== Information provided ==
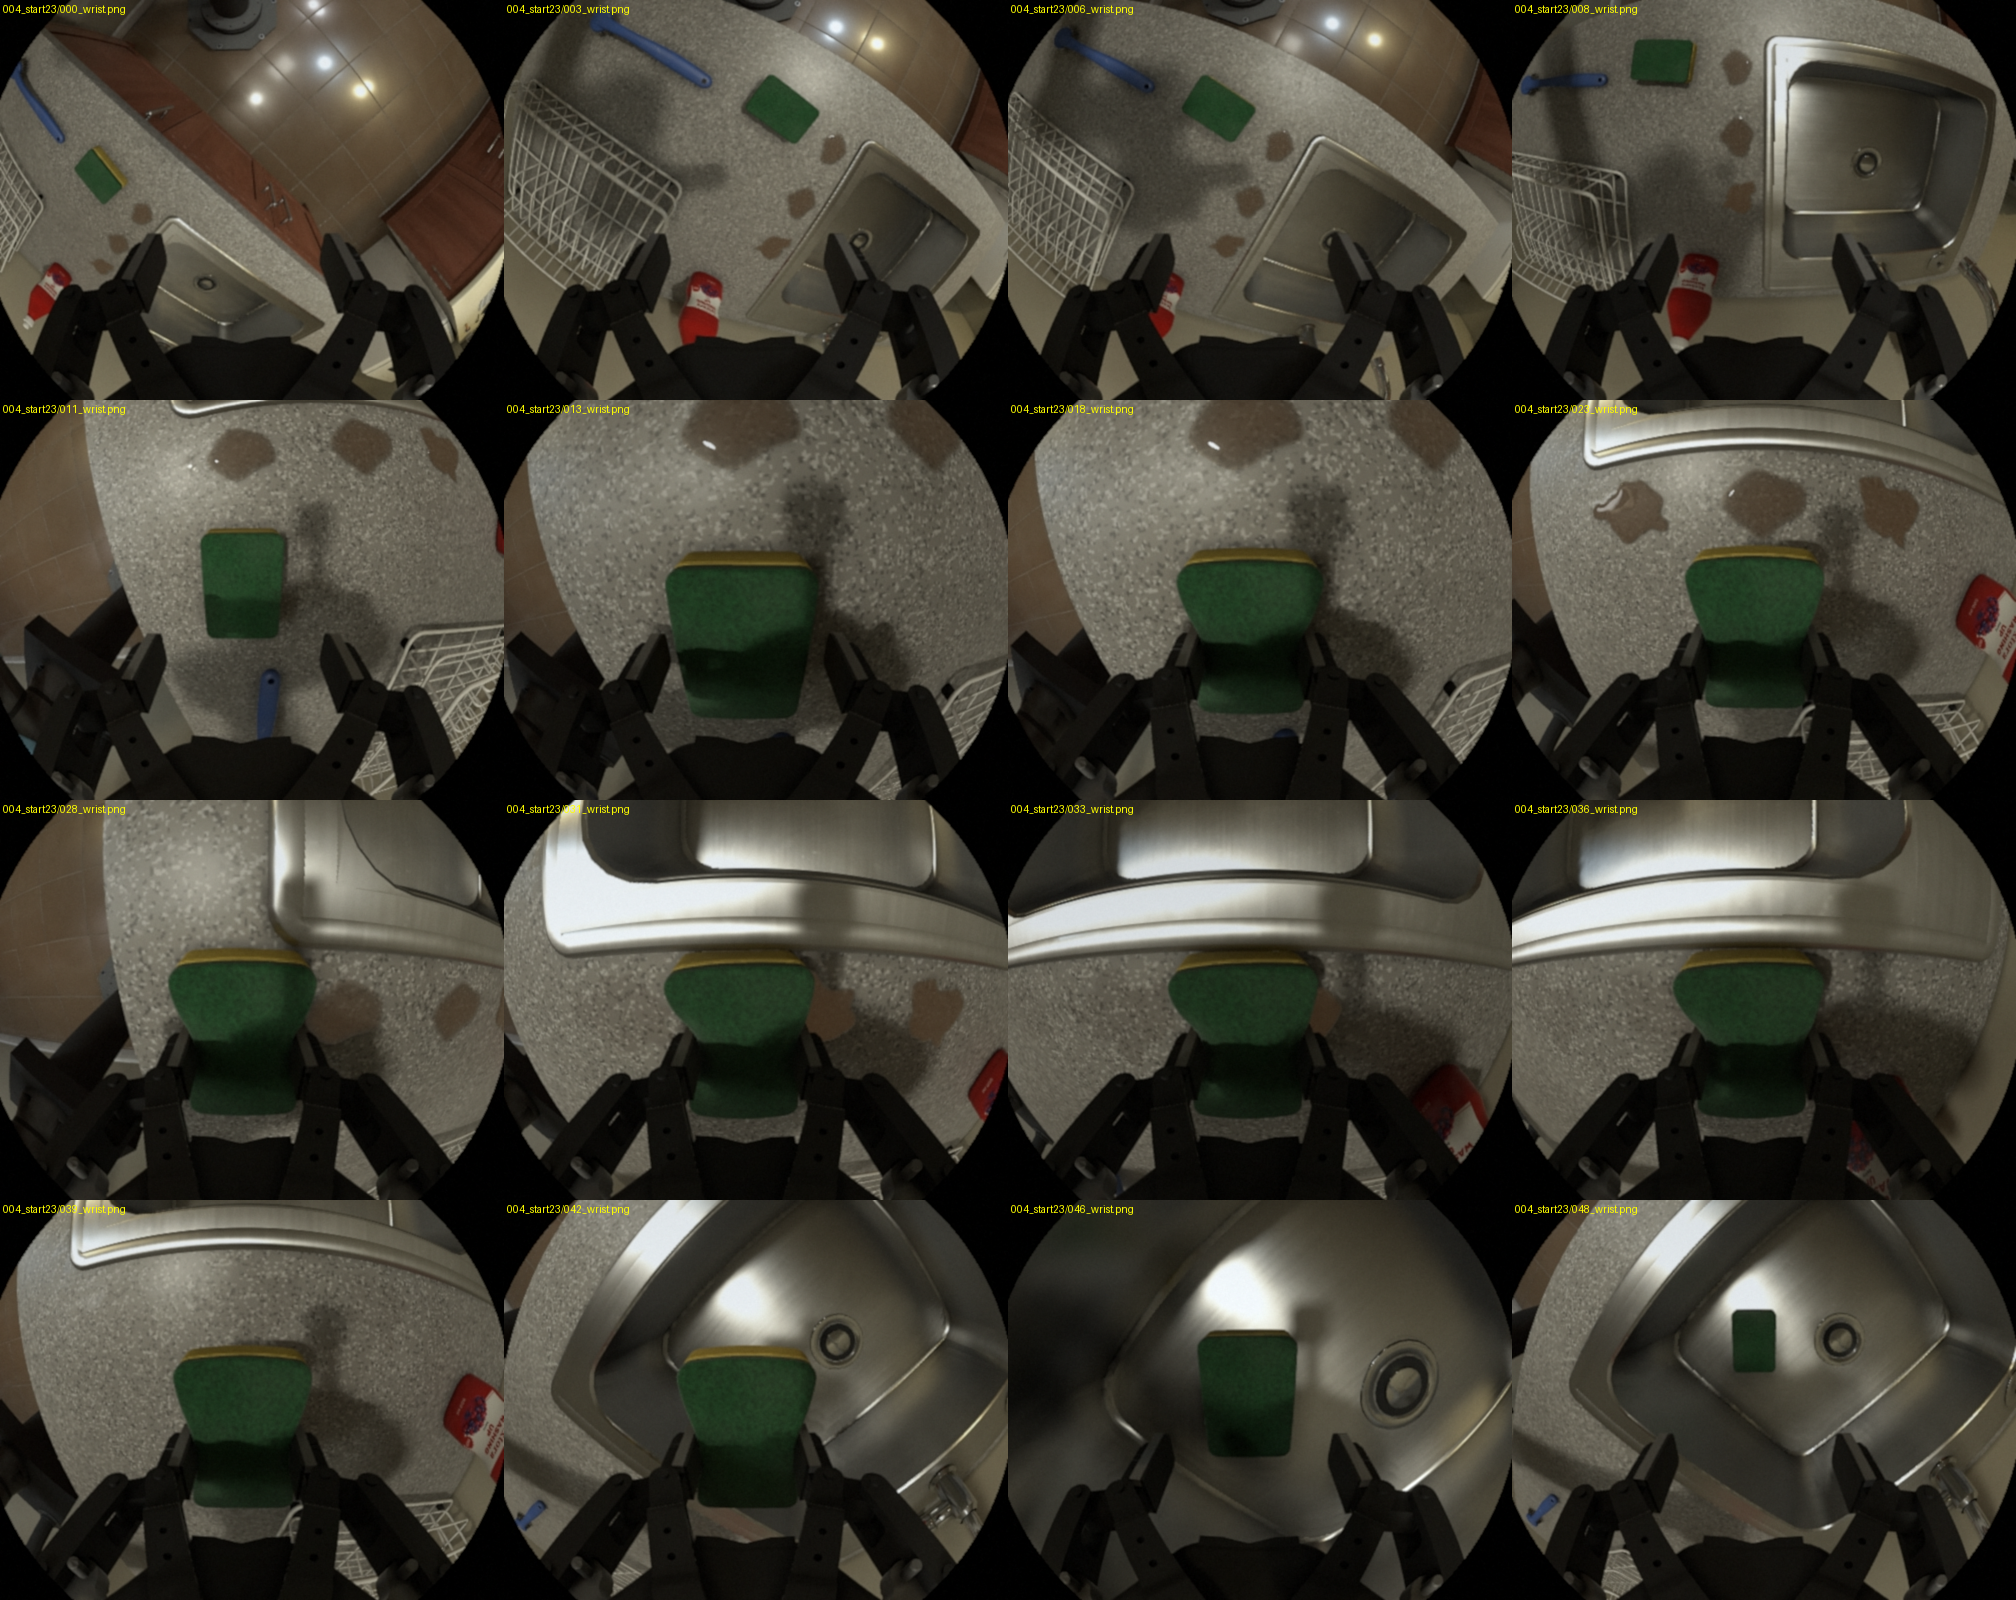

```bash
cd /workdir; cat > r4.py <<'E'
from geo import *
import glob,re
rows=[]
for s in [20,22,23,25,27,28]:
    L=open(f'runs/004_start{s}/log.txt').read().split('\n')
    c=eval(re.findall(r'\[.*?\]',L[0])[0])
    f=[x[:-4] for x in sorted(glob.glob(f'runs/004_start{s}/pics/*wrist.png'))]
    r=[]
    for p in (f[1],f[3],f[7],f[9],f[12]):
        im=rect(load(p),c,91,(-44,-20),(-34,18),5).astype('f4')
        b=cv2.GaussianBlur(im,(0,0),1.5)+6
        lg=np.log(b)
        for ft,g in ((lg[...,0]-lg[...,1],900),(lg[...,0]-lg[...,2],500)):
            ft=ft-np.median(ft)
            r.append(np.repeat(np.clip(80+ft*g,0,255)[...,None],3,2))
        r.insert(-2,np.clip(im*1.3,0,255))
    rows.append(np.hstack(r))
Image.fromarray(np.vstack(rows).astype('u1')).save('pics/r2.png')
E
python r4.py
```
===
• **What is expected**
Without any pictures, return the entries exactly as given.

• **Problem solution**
```bash
cd /workdir; cat > r4.py <<'E'
from geo import *
import glob,re
rows=[]
for s in [20,22,23,25,27,28]:
    L=open(f'runs/004_start{s}/log.txt').read().split('\n')
    c=eval(re.findall(r'\[.*?\]',L[0])[0])
    f=[x[:-4] for x in sorted(glob.glob(f'runs/004_start{s}/pics/*wrist.png'))]
    r=[]
    for p in (f[1],f[3],f[7],f[9],f[12]):
        im=rect(load(p),c,91,(-44,-20),(-34,18),5).astype('f4')
        b=cv2.GaussianBlur(im,(0,0),1.5)+6
        lg=np.log(b)
        for ft,g in ((lg[...,0]-lg[...,1],900),(lg[...,0]-lg[...,2],500)):
            ft=ft-np.median(ft)
            r.append(np.repeat(np.clip(80+ft*g,0,255)[...,None],3,2))
        r.insert(-2,np.clip(im*1.3,0,255))
    rows.append(np.hstack(r))
Image.fromarray(np.vstack(rows).astype('u1')).save('pics/r2.png')
E
python r4.py
```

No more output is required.